Самоотверженный гонец, пронзенный тремя арбалетными стрелами, сумел-таки домчаться до линии дворцовой стражи и, обливаясь кровью, передал, уже умирая, благую весть: темной ночью 5 октября Фердинанд тронулся в опасный путь.
Однако непросто будет распознать принца и его спутников в толпах скромных чужестранцев, прибывающих в город.
И вот 14 октября в одиннадцать ночи шесть пастухов остановили своих осликов у источника. Они были полумертвыми от усталости, измученными жестоким ненастьем и сами не ведали, насколько надежно скрывали их лица маски из грязи и слоя рыжей пыли, замешенной на туманной сырости.

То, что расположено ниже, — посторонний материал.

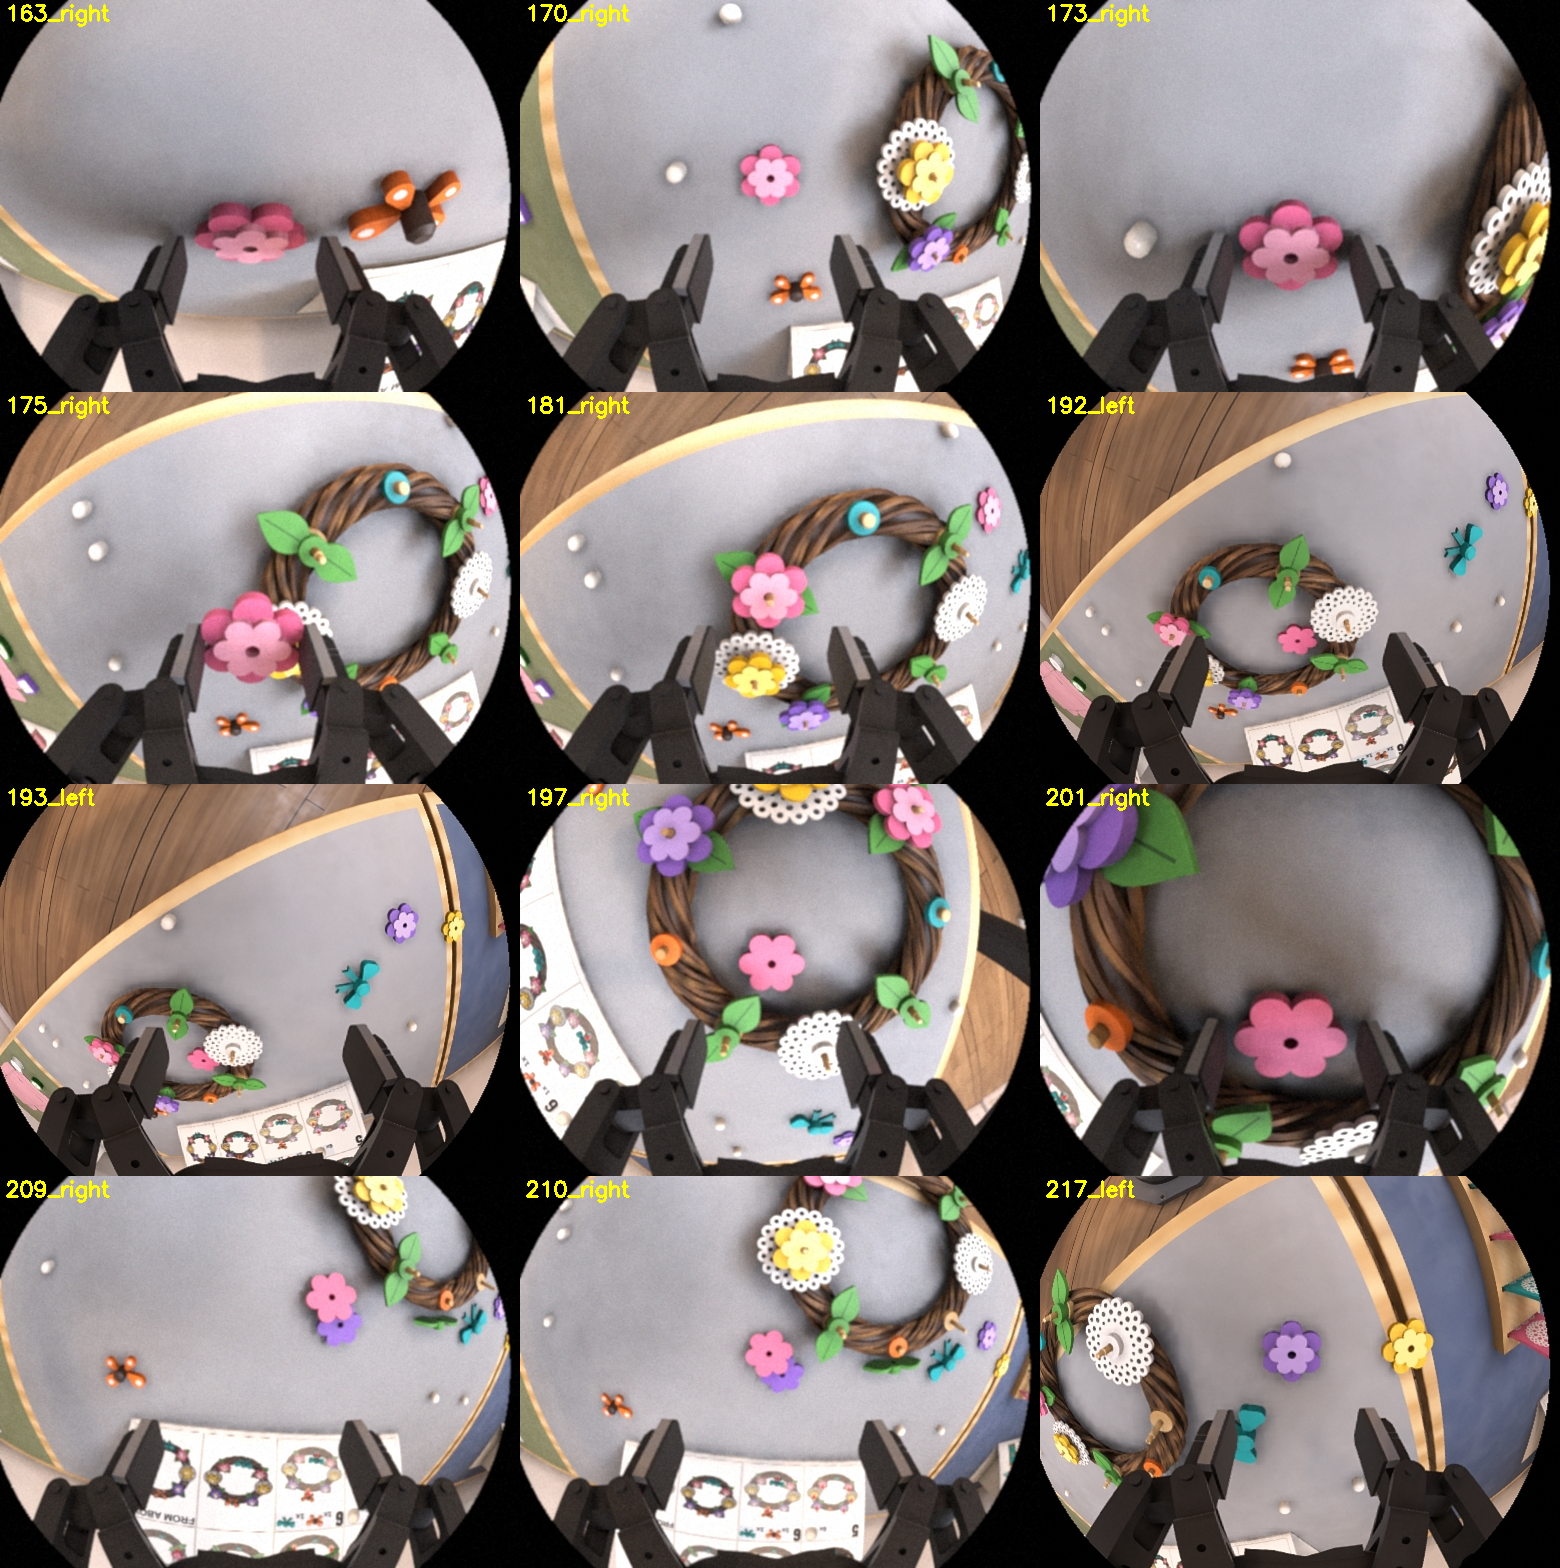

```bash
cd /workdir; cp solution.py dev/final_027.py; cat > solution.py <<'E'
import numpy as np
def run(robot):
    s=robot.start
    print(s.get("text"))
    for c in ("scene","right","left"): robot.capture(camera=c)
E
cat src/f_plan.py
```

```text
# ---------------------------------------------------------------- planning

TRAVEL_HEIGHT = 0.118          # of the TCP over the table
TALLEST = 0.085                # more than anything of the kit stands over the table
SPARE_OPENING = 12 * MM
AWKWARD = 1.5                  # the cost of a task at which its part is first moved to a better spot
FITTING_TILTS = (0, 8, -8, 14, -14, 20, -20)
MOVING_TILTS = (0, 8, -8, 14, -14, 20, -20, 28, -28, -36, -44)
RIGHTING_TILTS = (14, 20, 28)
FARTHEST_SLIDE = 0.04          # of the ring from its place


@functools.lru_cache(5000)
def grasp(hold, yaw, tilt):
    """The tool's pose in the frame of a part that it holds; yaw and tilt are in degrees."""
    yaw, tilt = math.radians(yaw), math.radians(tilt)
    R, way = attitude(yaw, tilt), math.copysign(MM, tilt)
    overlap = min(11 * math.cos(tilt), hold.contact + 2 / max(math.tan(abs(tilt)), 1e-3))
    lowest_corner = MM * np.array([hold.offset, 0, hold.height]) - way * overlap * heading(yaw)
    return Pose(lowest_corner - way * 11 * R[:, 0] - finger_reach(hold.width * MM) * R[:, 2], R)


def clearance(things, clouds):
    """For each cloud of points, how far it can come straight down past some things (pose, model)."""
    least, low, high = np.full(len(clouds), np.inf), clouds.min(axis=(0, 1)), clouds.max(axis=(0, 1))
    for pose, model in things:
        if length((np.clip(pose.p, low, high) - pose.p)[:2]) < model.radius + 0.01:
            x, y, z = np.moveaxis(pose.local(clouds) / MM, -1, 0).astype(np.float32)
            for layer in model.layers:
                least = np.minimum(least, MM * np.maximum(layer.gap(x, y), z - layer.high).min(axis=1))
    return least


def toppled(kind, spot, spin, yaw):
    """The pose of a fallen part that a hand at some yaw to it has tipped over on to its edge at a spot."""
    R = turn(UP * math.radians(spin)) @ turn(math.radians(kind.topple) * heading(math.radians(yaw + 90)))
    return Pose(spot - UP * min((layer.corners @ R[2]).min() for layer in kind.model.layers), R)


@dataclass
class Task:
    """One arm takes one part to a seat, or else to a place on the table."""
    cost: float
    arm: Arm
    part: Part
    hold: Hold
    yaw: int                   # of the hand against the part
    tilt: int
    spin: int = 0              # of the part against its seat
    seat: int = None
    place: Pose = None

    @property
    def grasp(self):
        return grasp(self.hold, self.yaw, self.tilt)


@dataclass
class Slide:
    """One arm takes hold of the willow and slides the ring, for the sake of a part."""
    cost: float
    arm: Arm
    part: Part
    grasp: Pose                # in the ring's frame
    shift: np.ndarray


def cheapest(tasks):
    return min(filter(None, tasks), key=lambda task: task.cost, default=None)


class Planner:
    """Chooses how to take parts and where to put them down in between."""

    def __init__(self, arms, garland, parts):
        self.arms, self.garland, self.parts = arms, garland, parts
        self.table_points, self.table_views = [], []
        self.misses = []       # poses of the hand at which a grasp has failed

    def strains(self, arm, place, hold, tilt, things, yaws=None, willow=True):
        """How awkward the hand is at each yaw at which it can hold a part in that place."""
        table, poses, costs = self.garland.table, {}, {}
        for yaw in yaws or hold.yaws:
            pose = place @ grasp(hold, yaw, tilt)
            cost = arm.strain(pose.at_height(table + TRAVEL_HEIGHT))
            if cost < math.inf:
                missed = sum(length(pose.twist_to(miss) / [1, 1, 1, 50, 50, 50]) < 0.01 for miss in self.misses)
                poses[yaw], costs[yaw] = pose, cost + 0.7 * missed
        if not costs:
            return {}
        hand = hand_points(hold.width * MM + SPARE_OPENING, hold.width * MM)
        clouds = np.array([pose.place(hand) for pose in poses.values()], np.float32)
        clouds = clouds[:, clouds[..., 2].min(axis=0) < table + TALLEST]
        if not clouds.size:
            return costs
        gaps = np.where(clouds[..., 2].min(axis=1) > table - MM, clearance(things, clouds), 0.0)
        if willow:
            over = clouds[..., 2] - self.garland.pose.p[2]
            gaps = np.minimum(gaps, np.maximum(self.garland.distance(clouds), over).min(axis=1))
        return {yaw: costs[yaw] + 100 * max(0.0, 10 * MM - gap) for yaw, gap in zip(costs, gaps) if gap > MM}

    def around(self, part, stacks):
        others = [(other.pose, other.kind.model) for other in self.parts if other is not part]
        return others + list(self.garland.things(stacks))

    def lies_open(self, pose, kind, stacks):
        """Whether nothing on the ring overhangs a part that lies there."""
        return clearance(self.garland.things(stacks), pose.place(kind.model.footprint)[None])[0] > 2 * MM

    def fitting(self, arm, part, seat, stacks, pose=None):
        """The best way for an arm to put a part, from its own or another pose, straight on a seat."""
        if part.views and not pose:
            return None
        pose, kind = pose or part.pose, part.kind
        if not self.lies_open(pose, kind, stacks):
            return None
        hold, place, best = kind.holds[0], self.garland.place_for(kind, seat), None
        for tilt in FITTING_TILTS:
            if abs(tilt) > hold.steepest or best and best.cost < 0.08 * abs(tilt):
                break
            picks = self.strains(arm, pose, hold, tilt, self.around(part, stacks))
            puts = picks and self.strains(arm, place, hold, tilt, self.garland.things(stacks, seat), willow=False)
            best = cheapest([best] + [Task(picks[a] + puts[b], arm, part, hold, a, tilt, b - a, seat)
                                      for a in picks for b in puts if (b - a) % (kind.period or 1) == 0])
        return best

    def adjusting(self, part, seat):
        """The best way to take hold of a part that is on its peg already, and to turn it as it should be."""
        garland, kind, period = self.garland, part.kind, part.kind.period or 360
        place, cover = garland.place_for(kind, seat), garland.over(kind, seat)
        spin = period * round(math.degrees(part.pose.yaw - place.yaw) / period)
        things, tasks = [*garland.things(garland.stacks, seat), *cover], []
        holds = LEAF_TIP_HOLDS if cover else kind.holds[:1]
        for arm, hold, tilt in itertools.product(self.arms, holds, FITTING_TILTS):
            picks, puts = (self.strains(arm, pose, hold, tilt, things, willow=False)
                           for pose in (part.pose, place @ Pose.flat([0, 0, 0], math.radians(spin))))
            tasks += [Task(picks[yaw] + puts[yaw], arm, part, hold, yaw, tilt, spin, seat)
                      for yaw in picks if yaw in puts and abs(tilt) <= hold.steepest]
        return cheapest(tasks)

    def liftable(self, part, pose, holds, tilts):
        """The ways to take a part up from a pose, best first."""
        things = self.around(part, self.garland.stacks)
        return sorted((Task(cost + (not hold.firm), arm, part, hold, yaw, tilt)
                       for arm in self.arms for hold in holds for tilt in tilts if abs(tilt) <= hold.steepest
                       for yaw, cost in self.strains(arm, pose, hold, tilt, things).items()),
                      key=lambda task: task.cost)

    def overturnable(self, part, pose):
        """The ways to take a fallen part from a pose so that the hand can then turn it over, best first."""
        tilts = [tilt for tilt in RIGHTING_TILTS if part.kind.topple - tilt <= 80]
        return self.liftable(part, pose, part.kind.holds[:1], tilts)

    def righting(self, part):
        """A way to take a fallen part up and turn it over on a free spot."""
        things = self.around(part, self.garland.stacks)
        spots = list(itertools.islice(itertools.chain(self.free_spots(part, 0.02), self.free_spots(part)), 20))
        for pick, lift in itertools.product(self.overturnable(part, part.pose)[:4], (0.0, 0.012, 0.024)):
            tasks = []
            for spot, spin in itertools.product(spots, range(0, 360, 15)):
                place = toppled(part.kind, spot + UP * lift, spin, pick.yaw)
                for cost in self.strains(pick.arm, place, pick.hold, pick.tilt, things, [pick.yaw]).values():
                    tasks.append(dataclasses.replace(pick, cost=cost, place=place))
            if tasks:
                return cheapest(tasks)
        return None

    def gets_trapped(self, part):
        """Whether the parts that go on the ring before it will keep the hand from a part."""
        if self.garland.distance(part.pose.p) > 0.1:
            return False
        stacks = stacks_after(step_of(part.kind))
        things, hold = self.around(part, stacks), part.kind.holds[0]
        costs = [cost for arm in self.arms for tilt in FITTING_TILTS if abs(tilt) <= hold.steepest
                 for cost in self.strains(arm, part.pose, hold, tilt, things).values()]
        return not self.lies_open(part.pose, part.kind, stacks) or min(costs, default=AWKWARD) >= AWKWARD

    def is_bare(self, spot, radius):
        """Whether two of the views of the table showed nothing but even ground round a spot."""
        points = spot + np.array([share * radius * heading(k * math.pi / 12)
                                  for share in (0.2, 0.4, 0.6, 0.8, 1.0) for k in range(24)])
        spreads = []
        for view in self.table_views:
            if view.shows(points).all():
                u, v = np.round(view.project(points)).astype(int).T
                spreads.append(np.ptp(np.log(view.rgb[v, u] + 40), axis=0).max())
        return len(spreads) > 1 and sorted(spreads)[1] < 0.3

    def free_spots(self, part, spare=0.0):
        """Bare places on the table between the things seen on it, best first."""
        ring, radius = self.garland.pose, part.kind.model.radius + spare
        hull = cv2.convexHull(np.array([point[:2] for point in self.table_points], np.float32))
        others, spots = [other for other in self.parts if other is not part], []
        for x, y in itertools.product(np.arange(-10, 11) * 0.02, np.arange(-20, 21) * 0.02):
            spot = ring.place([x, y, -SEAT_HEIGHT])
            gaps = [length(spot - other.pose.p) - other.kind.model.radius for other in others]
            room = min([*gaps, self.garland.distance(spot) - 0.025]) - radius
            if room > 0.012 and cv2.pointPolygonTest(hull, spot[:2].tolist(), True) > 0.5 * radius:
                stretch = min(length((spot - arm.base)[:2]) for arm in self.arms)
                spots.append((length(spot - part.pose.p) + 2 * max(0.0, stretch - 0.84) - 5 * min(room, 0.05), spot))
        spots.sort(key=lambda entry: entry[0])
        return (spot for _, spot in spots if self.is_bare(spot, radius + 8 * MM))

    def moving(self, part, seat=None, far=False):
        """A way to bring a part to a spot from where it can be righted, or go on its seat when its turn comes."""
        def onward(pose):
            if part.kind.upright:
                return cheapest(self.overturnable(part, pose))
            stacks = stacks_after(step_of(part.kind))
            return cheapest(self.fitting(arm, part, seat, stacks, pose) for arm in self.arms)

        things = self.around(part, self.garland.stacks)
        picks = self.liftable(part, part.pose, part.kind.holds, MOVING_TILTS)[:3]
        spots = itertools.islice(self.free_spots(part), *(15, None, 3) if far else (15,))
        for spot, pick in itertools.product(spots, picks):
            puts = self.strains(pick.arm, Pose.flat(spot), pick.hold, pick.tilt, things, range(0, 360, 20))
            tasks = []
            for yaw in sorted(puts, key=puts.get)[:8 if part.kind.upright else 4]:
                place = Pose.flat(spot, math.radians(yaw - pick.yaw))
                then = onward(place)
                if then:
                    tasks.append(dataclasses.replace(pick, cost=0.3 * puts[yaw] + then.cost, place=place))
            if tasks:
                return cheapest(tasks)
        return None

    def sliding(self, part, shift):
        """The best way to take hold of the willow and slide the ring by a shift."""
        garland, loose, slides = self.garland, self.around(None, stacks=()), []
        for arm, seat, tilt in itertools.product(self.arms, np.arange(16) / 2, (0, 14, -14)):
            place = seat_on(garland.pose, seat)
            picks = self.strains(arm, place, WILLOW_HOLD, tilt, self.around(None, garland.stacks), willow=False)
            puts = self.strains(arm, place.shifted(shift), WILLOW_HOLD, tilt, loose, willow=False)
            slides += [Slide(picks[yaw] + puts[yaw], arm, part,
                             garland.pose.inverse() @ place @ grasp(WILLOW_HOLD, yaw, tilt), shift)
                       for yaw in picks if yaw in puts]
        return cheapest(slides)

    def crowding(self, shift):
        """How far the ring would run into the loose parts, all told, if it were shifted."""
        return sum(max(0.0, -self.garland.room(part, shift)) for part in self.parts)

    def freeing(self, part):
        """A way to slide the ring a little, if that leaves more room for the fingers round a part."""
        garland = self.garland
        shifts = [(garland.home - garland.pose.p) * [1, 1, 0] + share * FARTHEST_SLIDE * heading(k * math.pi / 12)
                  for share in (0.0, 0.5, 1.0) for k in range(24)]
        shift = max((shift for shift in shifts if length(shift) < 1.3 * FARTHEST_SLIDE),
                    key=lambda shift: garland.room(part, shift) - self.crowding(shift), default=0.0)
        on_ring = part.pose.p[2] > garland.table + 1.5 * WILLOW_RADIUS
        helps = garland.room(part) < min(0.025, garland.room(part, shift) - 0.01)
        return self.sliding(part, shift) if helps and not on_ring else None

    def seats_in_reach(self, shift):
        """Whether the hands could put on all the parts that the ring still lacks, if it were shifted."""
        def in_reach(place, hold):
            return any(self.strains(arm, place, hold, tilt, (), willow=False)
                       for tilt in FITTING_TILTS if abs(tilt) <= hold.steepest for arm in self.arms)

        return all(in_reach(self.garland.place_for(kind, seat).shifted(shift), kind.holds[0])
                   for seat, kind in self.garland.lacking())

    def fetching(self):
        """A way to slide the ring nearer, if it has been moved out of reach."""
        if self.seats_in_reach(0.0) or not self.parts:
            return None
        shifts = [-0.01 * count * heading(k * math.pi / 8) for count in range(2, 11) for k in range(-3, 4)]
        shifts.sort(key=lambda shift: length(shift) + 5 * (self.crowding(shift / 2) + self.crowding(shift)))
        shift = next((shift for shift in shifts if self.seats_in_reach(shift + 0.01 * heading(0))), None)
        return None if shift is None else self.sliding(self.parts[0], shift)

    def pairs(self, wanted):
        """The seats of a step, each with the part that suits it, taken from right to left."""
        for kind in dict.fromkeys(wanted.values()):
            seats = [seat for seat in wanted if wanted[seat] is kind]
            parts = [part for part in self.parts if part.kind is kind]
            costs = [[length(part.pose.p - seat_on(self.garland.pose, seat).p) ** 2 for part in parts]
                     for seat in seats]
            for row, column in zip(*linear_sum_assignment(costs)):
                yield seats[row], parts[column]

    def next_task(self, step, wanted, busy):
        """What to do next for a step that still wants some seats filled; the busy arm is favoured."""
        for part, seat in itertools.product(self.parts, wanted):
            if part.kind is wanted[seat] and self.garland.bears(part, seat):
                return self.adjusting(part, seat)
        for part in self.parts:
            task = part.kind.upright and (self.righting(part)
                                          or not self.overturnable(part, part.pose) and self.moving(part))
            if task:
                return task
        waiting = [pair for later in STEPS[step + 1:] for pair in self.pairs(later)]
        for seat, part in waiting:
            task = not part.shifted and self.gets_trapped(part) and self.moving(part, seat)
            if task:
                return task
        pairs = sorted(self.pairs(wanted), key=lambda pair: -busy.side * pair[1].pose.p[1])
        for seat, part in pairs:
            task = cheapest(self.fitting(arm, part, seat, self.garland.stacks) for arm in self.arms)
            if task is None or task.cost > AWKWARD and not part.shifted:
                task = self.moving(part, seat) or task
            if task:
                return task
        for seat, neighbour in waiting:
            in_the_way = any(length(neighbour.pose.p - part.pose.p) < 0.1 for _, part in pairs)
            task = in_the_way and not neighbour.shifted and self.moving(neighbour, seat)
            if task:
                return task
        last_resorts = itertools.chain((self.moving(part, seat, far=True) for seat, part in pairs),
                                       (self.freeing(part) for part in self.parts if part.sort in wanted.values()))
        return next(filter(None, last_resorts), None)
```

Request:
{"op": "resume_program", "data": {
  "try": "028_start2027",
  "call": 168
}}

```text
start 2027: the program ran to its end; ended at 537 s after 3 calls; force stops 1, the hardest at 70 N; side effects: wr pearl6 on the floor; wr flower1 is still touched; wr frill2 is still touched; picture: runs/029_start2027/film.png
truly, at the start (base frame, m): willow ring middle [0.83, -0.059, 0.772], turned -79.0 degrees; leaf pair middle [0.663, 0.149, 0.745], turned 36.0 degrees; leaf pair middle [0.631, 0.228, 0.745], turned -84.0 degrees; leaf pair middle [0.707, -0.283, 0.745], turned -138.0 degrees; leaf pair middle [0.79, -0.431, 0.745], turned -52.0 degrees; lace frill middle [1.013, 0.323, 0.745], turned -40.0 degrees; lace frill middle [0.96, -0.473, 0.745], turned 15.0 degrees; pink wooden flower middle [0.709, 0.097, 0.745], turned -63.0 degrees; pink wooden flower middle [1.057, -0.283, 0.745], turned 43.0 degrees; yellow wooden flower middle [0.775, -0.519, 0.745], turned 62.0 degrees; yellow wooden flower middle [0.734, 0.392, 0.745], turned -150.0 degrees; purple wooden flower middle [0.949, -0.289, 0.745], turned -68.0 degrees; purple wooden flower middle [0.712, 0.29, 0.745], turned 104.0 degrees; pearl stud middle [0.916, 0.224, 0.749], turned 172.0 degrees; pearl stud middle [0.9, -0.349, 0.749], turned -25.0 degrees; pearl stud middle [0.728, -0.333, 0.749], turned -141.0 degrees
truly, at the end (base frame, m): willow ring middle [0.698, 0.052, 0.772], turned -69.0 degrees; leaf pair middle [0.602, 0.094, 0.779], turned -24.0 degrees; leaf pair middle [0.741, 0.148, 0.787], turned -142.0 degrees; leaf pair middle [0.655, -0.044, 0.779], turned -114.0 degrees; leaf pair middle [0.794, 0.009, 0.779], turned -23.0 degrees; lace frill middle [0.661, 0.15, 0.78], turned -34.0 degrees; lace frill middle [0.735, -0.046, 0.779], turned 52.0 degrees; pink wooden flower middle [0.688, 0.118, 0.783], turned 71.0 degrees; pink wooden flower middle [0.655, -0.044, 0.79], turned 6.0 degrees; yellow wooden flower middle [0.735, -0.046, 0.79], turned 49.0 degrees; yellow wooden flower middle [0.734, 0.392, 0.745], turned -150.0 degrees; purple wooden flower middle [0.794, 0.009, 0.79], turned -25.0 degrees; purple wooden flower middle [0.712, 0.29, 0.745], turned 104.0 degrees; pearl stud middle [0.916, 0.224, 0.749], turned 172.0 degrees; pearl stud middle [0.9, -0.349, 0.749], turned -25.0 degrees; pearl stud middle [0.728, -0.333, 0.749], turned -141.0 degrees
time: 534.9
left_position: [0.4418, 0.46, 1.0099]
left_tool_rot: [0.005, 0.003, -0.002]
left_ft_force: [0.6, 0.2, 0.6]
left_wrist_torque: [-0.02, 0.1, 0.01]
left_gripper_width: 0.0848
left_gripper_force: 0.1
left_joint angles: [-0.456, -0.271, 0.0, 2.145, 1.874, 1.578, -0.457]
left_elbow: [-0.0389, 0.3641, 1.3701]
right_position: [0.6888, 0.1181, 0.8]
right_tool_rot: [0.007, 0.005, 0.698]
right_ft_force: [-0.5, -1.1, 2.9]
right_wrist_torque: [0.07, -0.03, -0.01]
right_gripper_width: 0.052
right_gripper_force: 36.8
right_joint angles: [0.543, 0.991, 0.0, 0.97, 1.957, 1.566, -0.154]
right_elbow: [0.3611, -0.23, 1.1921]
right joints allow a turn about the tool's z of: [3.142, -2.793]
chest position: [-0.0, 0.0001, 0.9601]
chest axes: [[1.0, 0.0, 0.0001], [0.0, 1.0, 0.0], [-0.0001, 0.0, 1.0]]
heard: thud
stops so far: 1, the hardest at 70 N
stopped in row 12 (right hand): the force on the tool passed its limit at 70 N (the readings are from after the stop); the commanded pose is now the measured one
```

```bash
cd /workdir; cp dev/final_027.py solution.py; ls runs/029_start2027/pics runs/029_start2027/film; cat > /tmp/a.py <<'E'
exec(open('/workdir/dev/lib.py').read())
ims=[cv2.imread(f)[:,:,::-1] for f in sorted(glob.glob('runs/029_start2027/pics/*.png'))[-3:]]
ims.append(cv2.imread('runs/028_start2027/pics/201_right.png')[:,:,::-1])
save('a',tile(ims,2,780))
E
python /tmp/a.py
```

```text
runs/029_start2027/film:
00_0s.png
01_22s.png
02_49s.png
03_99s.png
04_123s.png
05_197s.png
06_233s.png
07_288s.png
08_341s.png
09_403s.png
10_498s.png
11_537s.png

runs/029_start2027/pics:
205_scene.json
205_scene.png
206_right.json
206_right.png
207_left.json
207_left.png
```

Узнал их Гутьеррес де Карденас. Именно он закричал, указывая на статного козопаса:
– Это он! Это он! Это он!
Гонсало Чакон и Алонсо де Паленсиа бросились к юноше. А тот после шести бессонных ночей уже не в силах был стоять на ногах и рухнул на землю, едва поняв, что все опасности позади.
Карденаса поздравляли: если бы не он, одуревшие после тяжелой дороги путники могли бы проследовать дальше, решив, что Изабелла, спасаясь от врагов, отправилась в Леон. В ту же ночь принцесса дала верному Карденасу право носить на родовом гербе знак SS. Так родилась конгрегация преданных королевской чете людей, куда входили Беатрис де Бобадилья, Алонсо де Паленсиа, Гонсало Чакон, Фернандо Нуньес, адмирал Энрикес, архиепископ Толедский Альфонсо Каррильо и другие посвященные[21].
До шести утра отмывали так и не проснувшегося принца. Чакон, архиепископ и сам Карденас по очереди терли его щеткой из кабаньей щетины. А дело было в том, что, как того и требовали строгие арагонские традиции, Фердинанд, который уже достиг восемнадцати лет, после теплой купели, куда окунули новорожденного, так больше ни разу и не испытал другого полного омовения.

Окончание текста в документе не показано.